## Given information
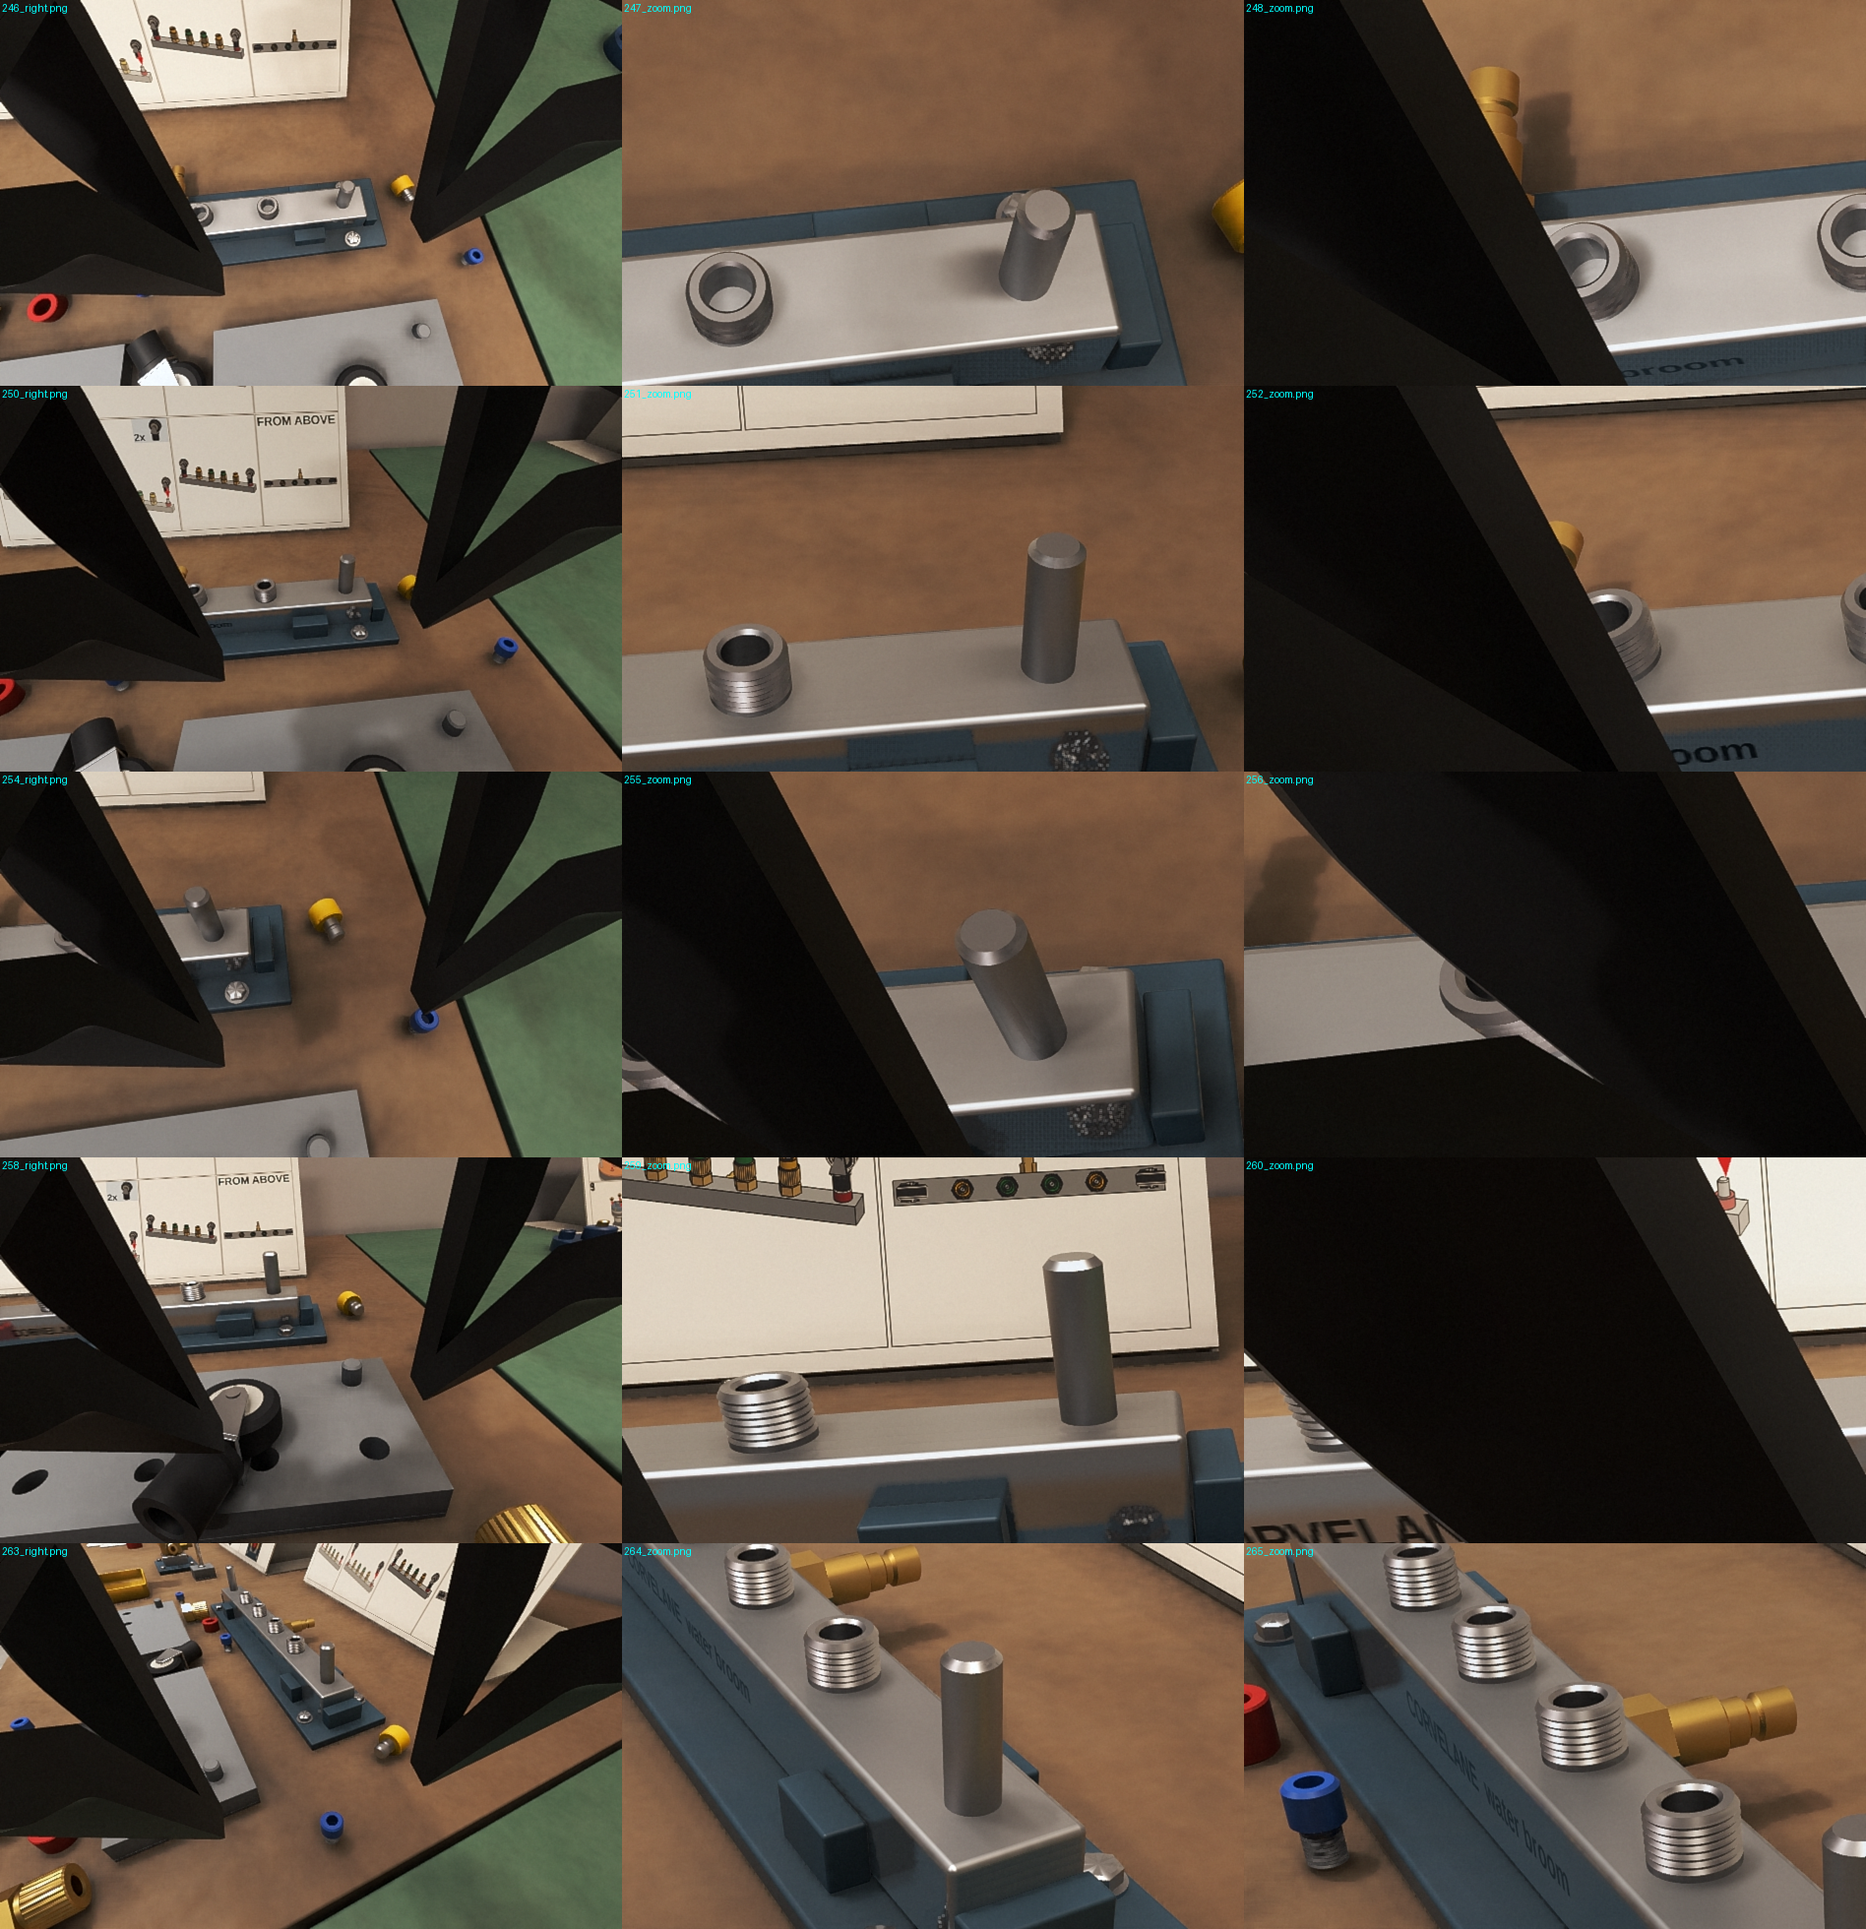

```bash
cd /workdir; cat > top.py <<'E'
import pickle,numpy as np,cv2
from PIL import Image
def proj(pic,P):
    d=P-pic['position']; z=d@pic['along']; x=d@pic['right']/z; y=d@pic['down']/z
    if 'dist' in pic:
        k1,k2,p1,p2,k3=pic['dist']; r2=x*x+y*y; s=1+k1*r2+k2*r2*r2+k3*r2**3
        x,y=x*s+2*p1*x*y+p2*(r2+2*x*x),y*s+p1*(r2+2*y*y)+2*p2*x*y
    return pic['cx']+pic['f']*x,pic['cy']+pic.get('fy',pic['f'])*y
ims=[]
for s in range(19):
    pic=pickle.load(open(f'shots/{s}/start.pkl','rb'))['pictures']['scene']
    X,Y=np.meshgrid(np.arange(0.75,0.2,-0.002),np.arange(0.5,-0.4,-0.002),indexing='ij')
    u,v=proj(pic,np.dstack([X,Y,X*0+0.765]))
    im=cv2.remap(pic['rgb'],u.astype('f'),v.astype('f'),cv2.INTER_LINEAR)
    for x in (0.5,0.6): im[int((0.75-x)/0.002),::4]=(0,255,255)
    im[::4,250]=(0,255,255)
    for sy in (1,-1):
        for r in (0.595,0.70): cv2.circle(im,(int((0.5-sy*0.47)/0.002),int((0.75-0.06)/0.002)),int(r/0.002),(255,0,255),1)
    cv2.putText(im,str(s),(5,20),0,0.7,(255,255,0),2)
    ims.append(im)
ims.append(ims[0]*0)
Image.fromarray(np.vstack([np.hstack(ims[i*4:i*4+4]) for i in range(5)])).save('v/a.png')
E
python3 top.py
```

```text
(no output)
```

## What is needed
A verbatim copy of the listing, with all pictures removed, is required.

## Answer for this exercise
```bash
cd /workdir; cat > top.py <<'E'
import pickle,numpy as np,cv2
from PIL import Image
def proj(pic,P):
    d=P-pic['position']; z=d@pic['along']; x=d@pic['right']/z; y=d@pic['down']/z
    if 'dist' in pic:
        k1,k2,p1,p2,k3=pic['dist']; r2=x*x+y*y; s=1+k1*r2+k2*r2*r2+k3*r2**3
        x,y=x*s+2*p1*x*y+p2*(r2+2*x*x),y*s+p1*(r2+2*y*y)+2*p2*x*y
    return pic['cx']+pic['f']*x,pic['cy']+pic.get('fy',pic['f'])*y
ims=[]
for s in range(19):
    pic=pickle.load(open(f'shots/{s}/start.pkl','rb'))['pictures']['scene']
    X,Y=np.meshgrid(np.arange(0.75,0.2,-0.002),np.arange(0.5,-0.4,-0.002),indexing='ij')
    u,v=proj(pic,np.dstack([X,Y,X*0+0.765]))
    im=cv2.remap(pic['rgb'],u.astype('f'),v.astype('f'),cv2.INTER_LINEAR)
    for x in (0.5,0.6): im[int((0.75-x)/0.002),::4]=(0,255,255)
    im[::4,250]=(0,255,255)
    for sy in (1,-1):
        for r in (0.595,0.70): cv2.circle(im,(int((0.5-sy*0.47)/0.002),int((0.75-0.06)/0.002)),int(r/0.002),(255,0,255),1)
    cv2.putText(im,str(s),(5,20),0,0.7,(255,255,0),2)
    ims.append(im)
ims.append(ims[0]*0)
Image.fromarray(np.vstack([np.hstack(ims[i*4:i*4+4]) for i in range(5)])).save('v/a.png')
E
python3 top.py
```

```text
(no output)
```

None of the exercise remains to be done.